Serial Hyperspecializers and How They Think (guest post by Elijah Millgram)

Serial Hyperspecializers and How They Think (guest post by Elijah Millgram)


This is the second in a series of guest posts* by Elijah Millgram (Utah) based on themes from his new book, The Great Endarkenment: Philosophy for an Age of Hyperspecialization. The first post appeared here last week.


 Serial Hyperspecializers and How They Think
by Elijah Millgram

A little while back, an engineer I know wanted to chat with me about transhumanism:  more or less, the notion that genetic engineering and high-tech prostheses will transform us into creatures who are quite literally no longer human.  I thought about what that would mean; in the sense that matters to philosophers, a species is delineated by its ergon—by what it does and how it works, to paraphrase Aristotle’s concept.  And if that’s right, transhumanism is already here.  Our ergon has changed, we’re no longer human, and no one noticed, because it didn’t look like bad sci-fi.

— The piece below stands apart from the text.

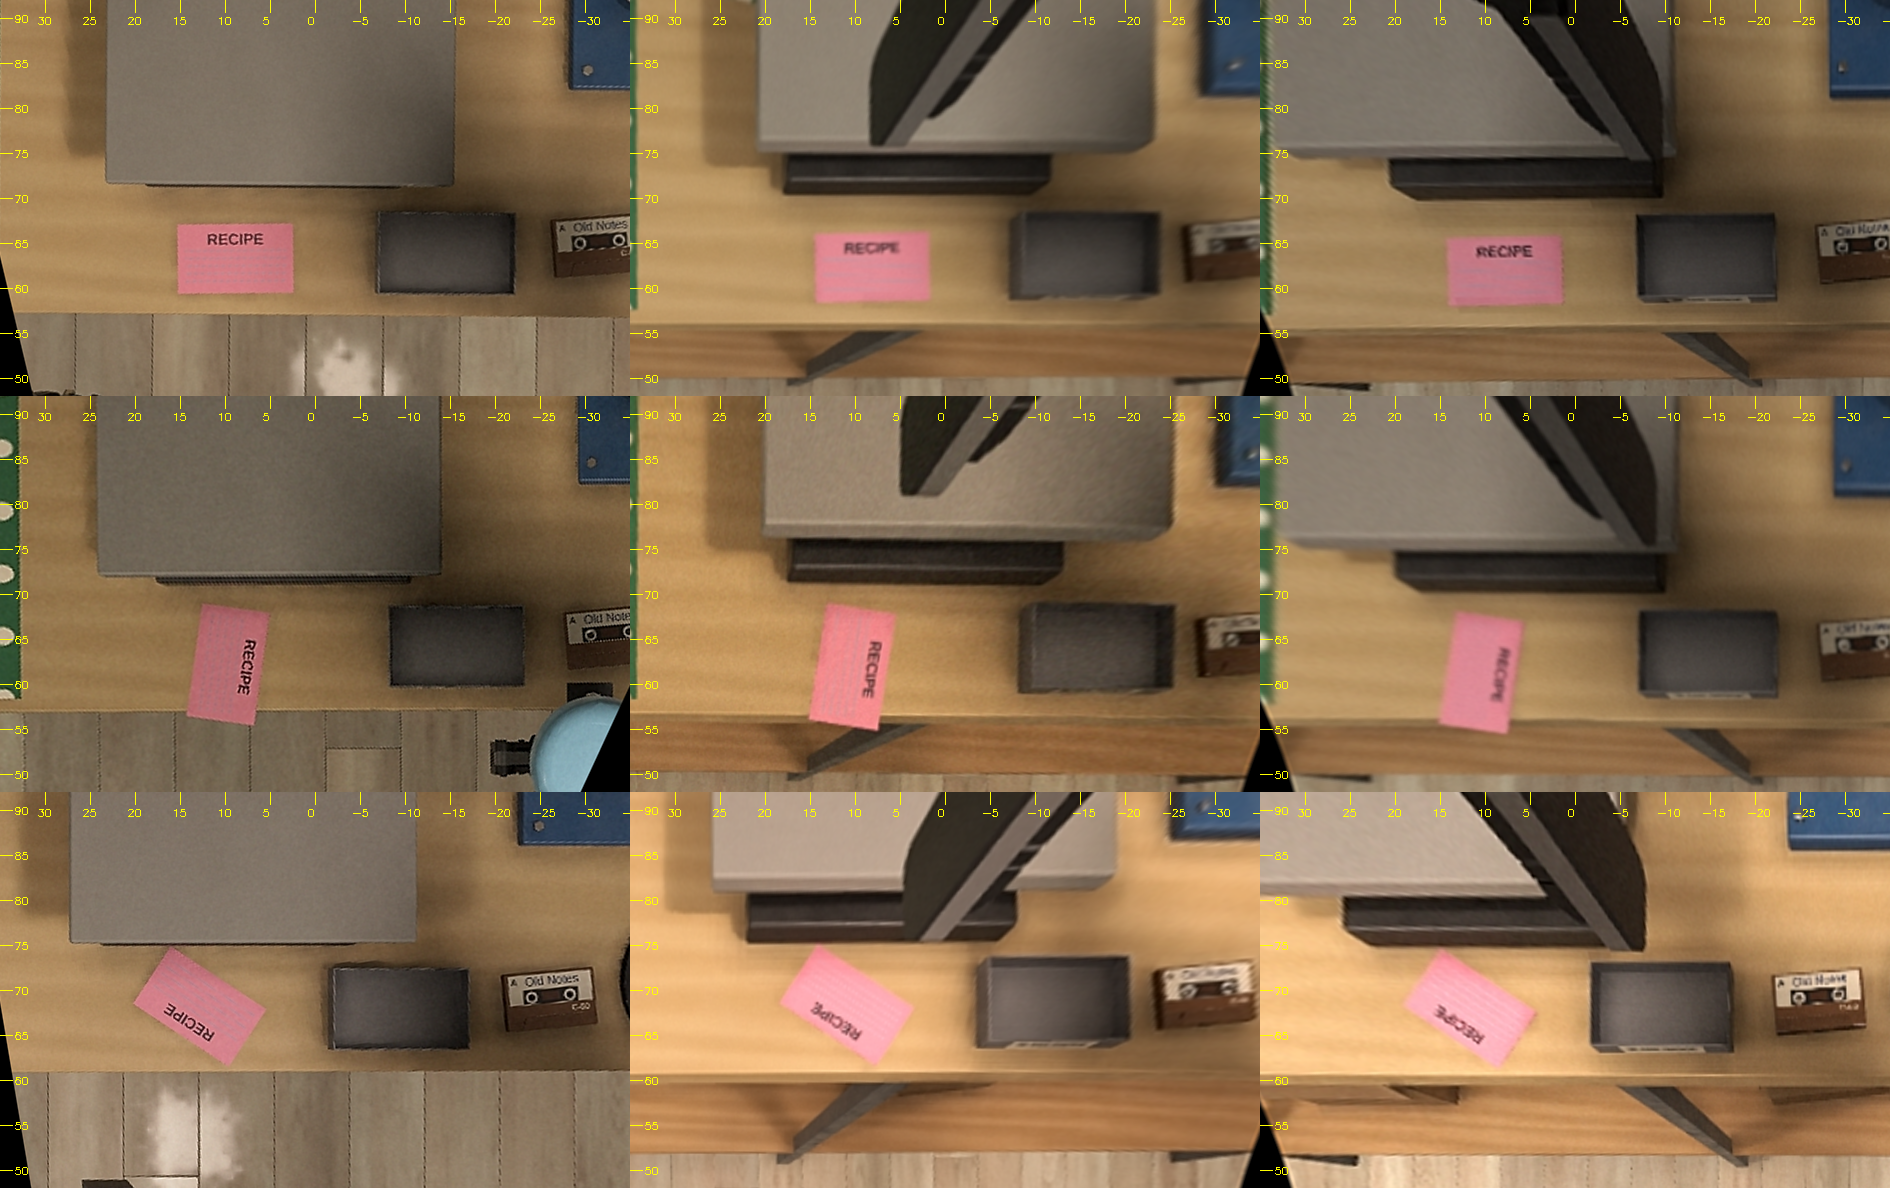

Here’s one of the deepest aspects of that change:  used to be, we all pretty much worked the same, perhaps modulo sexual and life-stage specialization; division of labor didn’t go all that far down.  Now we are, more and more of us, ever more highly specialized, and what that means is that people in different disciplines have different ways they work; what’s more, these forms of activity (with their built in vocabularies, standards and even logics) are transient.  Film vanished, Kodak imploded, and all those engineers who saw their specialization simply evaporate went on to do something else.  Let’s give this new species a name; they are (we are) serial hyperspecializers.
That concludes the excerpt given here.